From here, the women went on to tell more and more ghost stories, each one more creepy than the last, until our room was filled with shrieking laughter.

S
UCH STORIES WOULD
have filled Minami with disapproval. In his conversation with me, he had made a distinction between the dead and ghosts. Very late at night, after everyone else had gone to sleep, I cracked open Minami’s book and began to read. There was a familiar retreading of many of the subjects we had talked about that afternoon when I had been granted my audience. Then he began to write about the grounds of Osorezan itself.

He made note of the small rocks on which the grieving write to the dead.
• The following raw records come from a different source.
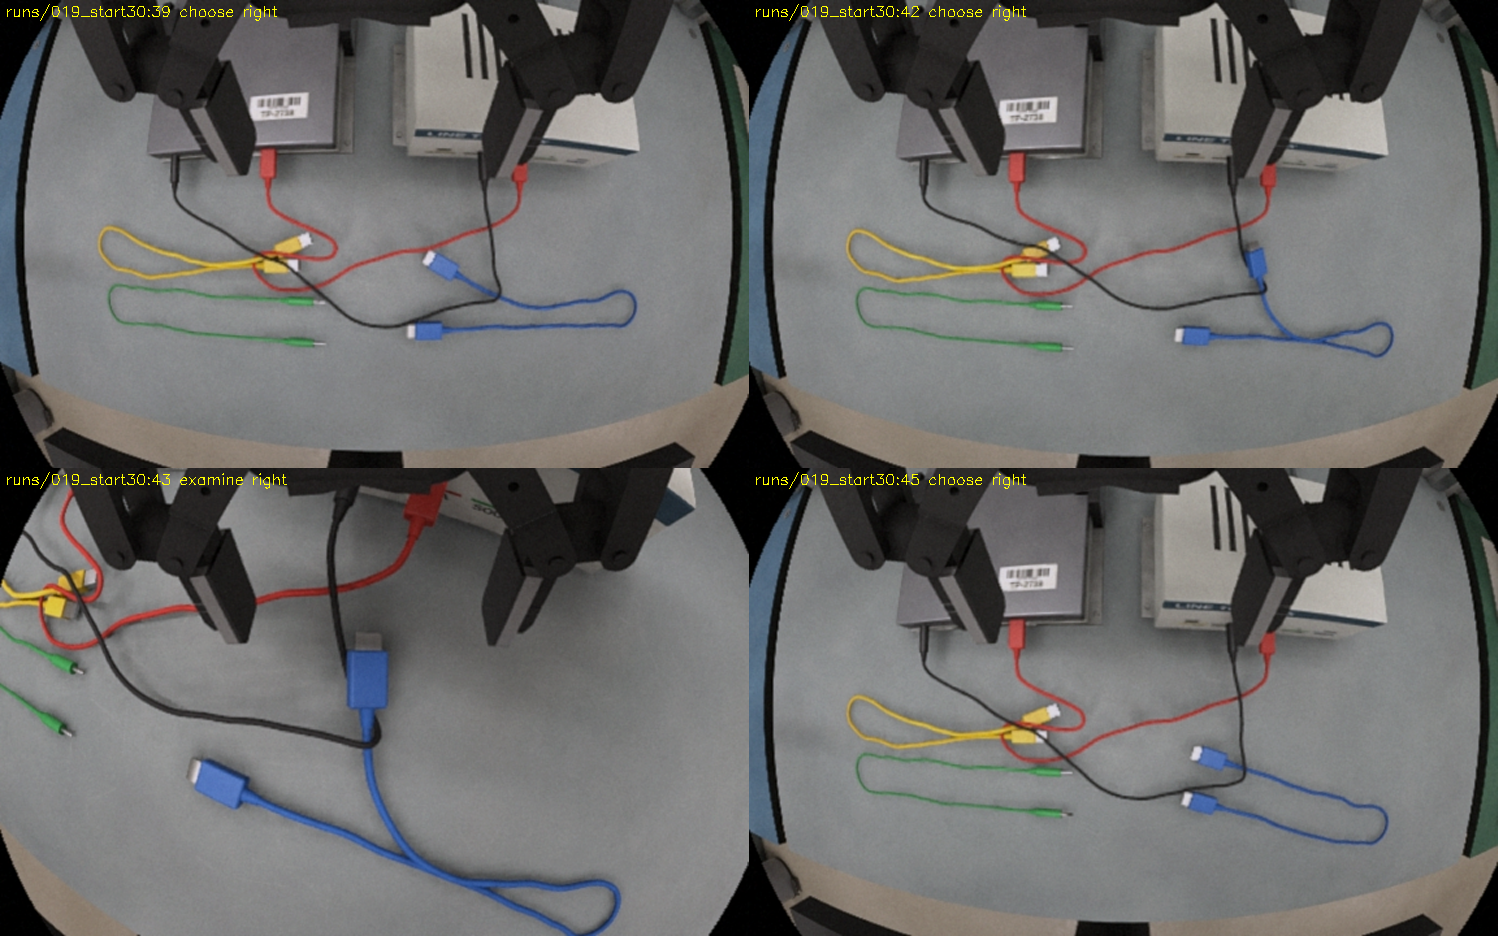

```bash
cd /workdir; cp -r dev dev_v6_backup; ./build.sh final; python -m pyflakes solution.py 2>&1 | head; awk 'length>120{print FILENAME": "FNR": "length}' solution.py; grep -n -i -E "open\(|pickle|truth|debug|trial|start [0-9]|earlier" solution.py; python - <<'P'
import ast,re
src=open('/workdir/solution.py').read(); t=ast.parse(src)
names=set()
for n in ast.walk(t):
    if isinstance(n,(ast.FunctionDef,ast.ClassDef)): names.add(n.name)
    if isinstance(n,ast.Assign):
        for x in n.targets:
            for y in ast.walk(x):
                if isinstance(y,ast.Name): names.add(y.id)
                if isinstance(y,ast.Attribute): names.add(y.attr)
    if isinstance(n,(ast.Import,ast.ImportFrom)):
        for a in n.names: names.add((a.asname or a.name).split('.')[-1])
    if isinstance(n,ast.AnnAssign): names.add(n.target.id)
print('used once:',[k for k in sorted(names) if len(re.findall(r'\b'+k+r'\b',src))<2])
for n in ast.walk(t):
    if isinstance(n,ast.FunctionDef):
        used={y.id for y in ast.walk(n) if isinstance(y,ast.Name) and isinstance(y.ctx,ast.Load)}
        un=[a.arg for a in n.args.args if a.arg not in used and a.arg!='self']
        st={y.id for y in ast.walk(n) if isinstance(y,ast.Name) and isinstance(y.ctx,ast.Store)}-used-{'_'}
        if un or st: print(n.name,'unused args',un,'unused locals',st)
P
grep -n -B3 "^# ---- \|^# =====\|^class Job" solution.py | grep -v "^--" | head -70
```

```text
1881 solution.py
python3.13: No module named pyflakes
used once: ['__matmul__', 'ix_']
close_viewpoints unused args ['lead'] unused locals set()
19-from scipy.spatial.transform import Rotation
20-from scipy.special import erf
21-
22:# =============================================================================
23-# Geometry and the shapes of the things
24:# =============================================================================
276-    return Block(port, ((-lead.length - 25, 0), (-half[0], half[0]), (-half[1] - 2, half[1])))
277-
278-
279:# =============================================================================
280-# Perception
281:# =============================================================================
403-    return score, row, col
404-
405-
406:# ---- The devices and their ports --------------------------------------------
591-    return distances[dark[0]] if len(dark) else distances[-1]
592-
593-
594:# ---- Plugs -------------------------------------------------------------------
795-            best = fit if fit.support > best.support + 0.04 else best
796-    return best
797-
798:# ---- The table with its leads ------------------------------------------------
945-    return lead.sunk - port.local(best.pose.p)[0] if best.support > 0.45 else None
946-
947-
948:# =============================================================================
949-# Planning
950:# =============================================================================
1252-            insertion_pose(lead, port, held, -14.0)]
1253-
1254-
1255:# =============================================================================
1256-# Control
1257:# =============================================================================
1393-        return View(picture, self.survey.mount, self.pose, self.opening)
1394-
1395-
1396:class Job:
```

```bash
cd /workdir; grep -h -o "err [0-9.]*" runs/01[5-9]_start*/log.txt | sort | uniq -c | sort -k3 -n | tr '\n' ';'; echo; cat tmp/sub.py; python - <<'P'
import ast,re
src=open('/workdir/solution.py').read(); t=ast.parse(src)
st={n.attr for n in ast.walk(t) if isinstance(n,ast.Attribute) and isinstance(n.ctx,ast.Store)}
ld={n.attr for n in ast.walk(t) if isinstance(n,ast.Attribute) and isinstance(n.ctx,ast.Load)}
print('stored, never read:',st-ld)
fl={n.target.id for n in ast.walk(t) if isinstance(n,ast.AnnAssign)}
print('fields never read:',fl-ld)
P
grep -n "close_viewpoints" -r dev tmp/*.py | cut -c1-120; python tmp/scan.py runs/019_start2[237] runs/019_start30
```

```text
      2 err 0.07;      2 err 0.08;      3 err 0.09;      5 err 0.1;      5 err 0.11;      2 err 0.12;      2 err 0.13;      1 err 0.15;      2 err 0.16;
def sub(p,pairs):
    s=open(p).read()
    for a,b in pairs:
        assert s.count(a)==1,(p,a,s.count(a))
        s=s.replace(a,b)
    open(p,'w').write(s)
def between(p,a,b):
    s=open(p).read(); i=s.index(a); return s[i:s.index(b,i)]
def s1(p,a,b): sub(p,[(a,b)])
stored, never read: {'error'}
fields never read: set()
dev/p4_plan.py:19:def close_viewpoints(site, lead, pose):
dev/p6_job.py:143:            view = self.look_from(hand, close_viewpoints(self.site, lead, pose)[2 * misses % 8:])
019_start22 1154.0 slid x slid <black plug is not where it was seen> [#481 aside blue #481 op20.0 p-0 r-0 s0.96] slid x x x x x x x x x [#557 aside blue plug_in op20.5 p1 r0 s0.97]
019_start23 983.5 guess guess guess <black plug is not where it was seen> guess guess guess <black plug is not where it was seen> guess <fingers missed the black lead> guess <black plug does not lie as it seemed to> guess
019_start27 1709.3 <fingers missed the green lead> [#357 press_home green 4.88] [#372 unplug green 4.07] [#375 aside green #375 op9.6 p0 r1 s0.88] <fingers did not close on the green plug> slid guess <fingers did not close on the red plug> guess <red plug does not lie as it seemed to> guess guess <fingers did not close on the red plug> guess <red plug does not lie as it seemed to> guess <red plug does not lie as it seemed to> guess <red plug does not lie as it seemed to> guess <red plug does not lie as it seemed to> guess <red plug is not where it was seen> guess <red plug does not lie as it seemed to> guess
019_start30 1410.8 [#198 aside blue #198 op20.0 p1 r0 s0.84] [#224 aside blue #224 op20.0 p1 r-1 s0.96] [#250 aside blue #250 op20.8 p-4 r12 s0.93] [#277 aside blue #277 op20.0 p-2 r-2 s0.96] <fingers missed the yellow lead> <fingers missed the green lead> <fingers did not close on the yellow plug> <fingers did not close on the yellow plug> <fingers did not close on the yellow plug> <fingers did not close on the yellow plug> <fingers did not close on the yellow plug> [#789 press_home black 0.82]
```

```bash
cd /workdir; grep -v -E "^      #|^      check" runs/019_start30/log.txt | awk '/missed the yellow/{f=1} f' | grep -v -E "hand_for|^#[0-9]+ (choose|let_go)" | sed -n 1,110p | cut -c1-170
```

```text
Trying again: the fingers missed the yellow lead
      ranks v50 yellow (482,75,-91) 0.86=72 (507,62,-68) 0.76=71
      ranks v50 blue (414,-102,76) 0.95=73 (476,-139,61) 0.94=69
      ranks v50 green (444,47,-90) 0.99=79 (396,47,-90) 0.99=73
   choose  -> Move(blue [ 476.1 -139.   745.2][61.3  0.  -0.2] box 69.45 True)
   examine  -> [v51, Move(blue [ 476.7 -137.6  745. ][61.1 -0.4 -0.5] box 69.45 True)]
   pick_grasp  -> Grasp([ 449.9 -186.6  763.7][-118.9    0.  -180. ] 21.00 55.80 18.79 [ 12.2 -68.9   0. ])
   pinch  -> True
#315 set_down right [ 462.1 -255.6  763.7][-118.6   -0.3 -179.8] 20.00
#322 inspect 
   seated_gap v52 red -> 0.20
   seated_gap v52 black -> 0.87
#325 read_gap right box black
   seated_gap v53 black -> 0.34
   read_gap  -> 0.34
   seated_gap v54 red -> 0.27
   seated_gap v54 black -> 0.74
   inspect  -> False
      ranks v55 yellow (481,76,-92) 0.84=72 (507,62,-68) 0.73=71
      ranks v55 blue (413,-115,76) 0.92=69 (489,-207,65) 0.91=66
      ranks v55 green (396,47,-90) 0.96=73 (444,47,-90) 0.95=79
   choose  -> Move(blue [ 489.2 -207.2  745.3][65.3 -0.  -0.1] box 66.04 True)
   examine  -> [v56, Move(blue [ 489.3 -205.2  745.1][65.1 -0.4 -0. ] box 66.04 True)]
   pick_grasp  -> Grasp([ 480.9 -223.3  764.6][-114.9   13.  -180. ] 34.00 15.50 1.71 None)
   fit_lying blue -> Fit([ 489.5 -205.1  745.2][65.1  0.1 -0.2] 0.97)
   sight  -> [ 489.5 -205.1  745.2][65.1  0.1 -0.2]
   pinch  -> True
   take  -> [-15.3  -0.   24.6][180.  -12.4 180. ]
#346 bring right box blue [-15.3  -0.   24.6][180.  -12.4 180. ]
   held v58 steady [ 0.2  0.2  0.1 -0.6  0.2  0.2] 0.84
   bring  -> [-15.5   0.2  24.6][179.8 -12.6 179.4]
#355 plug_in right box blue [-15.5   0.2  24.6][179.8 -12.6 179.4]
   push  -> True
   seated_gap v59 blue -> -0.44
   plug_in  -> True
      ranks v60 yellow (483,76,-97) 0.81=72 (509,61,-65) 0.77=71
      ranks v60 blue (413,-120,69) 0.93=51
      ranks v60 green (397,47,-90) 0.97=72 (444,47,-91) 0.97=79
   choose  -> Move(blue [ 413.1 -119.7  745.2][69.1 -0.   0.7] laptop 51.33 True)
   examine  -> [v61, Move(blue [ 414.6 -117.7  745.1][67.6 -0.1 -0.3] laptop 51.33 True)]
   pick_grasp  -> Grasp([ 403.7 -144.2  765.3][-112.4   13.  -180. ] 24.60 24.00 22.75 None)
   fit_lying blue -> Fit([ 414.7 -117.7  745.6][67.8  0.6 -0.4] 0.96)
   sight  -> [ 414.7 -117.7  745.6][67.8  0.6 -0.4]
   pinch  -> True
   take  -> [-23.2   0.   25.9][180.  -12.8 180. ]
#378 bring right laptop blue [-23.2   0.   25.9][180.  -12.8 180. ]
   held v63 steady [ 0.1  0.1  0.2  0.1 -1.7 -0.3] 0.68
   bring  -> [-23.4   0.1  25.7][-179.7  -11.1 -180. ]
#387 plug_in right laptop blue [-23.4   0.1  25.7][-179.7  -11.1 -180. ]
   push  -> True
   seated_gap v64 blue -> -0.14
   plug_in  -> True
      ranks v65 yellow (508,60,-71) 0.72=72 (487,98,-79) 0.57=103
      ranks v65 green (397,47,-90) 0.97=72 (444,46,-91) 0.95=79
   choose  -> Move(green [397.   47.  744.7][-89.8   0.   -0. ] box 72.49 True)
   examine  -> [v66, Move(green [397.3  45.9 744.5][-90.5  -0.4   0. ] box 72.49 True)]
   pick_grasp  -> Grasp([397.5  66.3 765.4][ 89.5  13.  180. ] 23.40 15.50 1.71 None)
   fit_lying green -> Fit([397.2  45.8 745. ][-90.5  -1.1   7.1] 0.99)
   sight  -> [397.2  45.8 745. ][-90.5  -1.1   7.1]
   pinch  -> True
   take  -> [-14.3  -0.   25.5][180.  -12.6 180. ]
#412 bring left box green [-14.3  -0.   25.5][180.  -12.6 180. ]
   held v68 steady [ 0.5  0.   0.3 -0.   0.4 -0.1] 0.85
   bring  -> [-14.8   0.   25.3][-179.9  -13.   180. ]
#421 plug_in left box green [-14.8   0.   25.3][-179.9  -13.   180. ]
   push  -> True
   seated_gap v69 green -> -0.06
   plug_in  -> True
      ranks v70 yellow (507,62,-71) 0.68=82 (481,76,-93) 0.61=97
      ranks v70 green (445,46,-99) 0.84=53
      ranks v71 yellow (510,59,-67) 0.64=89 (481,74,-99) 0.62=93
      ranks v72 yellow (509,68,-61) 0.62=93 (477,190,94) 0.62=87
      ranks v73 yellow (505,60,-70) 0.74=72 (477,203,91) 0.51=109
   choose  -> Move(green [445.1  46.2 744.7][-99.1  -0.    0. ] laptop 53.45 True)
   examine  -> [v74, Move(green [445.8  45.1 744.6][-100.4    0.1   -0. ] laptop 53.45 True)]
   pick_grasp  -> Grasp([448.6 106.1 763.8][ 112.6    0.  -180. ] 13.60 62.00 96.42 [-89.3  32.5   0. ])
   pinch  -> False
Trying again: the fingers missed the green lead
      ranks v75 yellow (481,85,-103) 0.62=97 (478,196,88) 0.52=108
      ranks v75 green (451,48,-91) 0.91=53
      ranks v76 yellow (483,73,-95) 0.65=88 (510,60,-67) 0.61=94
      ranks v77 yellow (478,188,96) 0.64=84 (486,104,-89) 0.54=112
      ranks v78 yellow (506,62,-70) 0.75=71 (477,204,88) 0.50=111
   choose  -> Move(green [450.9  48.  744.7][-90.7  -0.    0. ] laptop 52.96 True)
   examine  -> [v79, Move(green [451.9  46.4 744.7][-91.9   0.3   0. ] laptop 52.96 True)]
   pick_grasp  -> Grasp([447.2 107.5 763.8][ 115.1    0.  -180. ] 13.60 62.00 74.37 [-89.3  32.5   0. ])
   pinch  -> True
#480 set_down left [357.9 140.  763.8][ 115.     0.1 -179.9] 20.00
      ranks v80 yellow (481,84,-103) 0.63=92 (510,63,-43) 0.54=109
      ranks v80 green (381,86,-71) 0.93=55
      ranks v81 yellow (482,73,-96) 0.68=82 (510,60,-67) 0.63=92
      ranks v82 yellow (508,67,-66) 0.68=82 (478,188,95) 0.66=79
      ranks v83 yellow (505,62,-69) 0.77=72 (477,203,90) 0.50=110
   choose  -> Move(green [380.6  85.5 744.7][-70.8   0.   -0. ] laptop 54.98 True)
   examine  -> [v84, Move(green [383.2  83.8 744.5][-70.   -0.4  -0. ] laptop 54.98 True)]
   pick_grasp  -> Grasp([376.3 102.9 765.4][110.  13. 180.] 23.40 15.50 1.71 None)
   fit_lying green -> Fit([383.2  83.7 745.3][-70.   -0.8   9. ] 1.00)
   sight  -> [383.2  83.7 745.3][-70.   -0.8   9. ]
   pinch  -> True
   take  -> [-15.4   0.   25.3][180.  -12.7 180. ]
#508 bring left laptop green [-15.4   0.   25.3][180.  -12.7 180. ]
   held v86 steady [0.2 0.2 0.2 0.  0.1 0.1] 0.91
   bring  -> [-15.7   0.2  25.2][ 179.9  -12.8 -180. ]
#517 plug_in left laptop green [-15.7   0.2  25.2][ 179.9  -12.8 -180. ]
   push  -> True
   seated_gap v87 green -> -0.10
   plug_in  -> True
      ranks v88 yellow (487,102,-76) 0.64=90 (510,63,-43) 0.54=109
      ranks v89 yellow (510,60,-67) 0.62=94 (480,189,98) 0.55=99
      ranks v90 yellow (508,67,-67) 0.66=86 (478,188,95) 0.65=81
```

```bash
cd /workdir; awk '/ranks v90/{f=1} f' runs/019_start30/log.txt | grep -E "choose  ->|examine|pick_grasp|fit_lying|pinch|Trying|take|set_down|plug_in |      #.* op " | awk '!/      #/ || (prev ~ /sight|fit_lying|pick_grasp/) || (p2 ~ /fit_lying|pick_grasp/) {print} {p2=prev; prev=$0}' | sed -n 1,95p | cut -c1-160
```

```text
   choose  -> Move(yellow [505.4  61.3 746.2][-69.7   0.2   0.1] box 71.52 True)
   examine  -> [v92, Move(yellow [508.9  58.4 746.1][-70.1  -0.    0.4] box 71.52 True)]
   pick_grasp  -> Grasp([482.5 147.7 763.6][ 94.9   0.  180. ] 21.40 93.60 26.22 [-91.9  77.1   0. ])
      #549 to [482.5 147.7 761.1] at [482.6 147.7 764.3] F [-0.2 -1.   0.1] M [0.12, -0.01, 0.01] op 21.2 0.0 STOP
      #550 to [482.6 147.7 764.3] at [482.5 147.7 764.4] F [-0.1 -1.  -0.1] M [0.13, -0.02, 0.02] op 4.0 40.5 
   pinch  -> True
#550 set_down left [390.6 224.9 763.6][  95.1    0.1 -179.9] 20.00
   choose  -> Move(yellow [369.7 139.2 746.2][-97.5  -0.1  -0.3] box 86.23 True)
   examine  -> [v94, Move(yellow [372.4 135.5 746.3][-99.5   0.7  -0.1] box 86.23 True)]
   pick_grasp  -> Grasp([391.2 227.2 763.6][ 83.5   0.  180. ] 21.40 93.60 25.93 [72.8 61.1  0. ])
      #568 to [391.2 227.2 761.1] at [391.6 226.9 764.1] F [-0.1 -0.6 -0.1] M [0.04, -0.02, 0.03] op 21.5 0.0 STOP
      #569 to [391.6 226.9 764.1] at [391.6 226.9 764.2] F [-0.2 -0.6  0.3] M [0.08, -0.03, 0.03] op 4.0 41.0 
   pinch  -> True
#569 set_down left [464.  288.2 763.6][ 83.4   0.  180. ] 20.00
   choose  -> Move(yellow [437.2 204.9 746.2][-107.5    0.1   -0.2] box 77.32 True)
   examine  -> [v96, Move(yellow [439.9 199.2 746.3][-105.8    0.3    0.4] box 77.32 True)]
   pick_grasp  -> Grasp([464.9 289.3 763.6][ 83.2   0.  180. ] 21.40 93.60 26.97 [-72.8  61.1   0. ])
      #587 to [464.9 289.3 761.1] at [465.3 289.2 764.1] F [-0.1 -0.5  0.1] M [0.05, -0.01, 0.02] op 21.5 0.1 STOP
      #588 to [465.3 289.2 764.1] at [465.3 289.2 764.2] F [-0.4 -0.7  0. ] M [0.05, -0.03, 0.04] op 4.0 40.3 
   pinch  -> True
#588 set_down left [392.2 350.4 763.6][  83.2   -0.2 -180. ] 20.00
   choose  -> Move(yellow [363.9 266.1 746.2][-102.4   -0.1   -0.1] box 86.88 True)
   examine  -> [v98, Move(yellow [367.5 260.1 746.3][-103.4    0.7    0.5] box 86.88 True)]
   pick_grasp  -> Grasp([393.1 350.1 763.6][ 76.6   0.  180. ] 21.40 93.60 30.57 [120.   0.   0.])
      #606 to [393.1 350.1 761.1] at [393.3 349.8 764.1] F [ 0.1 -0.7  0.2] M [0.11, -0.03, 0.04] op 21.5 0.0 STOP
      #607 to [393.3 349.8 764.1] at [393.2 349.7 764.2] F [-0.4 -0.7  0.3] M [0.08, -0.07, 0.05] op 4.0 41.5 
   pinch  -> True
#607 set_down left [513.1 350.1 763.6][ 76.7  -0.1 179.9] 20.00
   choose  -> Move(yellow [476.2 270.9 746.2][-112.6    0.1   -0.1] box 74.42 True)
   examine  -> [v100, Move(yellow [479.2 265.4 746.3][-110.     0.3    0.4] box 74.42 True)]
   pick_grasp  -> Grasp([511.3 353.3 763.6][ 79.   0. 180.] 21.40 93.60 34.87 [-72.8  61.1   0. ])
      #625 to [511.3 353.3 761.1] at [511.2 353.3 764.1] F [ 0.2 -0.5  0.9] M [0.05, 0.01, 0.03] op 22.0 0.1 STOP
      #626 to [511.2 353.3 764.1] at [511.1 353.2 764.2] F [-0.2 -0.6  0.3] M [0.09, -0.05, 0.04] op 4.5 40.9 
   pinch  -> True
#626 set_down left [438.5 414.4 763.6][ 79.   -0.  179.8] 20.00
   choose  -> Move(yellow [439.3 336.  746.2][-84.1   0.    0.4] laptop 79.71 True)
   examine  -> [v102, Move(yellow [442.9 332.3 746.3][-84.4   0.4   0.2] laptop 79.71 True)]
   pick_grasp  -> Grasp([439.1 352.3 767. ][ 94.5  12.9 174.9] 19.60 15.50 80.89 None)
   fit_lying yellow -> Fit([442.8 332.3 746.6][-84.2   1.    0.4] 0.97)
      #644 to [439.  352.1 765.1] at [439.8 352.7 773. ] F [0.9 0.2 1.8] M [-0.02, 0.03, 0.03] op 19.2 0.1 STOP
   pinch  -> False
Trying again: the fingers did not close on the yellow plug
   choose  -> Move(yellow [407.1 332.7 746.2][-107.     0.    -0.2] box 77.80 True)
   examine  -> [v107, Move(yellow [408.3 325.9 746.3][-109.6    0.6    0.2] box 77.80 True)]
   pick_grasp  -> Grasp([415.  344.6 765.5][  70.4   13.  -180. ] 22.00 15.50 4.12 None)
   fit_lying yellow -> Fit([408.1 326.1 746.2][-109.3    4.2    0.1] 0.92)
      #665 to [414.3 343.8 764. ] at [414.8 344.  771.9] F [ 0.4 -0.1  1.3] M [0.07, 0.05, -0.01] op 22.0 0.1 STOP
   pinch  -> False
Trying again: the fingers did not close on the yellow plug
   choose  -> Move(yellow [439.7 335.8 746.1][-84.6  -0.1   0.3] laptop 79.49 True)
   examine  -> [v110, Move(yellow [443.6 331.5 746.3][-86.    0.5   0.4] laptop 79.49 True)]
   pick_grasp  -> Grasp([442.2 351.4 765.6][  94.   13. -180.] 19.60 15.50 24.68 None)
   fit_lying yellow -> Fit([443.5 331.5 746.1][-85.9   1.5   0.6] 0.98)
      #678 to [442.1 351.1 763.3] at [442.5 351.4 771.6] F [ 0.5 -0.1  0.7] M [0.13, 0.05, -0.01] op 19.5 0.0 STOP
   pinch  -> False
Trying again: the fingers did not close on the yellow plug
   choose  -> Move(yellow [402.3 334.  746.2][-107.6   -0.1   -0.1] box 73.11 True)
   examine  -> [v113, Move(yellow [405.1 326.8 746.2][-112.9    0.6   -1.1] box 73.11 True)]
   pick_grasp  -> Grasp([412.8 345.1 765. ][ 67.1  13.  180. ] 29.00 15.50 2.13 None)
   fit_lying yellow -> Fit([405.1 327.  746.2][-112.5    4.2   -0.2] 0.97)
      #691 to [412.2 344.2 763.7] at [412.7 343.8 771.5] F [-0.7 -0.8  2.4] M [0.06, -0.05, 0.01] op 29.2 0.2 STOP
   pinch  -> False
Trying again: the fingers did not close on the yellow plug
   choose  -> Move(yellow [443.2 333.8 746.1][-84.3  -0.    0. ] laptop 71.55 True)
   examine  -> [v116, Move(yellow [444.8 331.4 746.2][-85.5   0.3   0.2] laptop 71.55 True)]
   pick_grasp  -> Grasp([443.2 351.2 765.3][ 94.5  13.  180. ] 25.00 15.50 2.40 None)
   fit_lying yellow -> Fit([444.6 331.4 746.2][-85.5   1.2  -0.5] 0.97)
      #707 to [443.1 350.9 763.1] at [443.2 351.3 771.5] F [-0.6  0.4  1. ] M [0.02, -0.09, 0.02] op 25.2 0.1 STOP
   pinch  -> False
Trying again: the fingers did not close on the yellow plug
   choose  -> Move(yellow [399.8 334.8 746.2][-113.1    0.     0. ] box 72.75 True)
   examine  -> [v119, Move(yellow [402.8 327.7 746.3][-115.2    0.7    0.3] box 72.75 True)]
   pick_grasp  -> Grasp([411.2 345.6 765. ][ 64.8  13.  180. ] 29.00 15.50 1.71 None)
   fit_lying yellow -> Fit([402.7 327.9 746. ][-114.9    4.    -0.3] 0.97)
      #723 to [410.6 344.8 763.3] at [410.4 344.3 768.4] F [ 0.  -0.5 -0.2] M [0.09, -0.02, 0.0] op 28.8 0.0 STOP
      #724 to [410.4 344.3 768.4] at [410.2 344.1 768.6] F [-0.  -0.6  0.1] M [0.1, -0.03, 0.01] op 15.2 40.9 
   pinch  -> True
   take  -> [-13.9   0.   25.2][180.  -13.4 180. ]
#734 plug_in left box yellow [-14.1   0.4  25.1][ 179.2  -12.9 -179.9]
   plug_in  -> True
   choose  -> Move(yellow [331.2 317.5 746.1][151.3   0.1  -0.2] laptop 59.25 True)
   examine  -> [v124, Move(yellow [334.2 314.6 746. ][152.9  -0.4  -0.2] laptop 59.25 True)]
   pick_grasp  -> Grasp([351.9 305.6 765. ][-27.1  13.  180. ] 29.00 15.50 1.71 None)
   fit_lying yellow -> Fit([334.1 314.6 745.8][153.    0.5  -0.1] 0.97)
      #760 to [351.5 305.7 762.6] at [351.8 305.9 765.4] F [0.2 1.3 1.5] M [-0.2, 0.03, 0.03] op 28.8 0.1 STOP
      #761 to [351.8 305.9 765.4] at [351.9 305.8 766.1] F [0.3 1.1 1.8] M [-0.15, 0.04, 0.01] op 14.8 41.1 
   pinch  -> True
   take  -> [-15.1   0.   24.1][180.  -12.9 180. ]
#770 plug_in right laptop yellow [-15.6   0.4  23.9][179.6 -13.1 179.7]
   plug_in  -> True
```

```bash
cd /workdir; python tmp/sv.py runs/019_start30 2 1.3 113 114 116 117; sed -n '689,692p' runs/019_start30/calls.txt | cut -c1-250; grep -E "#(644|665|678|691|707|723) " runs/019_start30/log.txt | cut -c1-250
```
On one was a note from a mother to her son: “I want to hear your voice again.” On another, a mother wrote to her child, “I will come and see you again.” This, Minami wrote, was the essence of Osorezan. It was not a place to come in search of ghosts and ghouls, but to connect with the dead at the deepest level. In another section, he wrote of the phenomenon of grown men coming to the shores of Lake Usori and crying out to the mountains on the opposite side: “Mother! Mother!” By crying out like this, the men hoped to summon their mothers’ spirits. Grown men in general do not cry like this, Minami noted. And yet, on Mount Doom, when one man saw another crying out like this, he would join in, and the faces of both strangers would be covered in tears.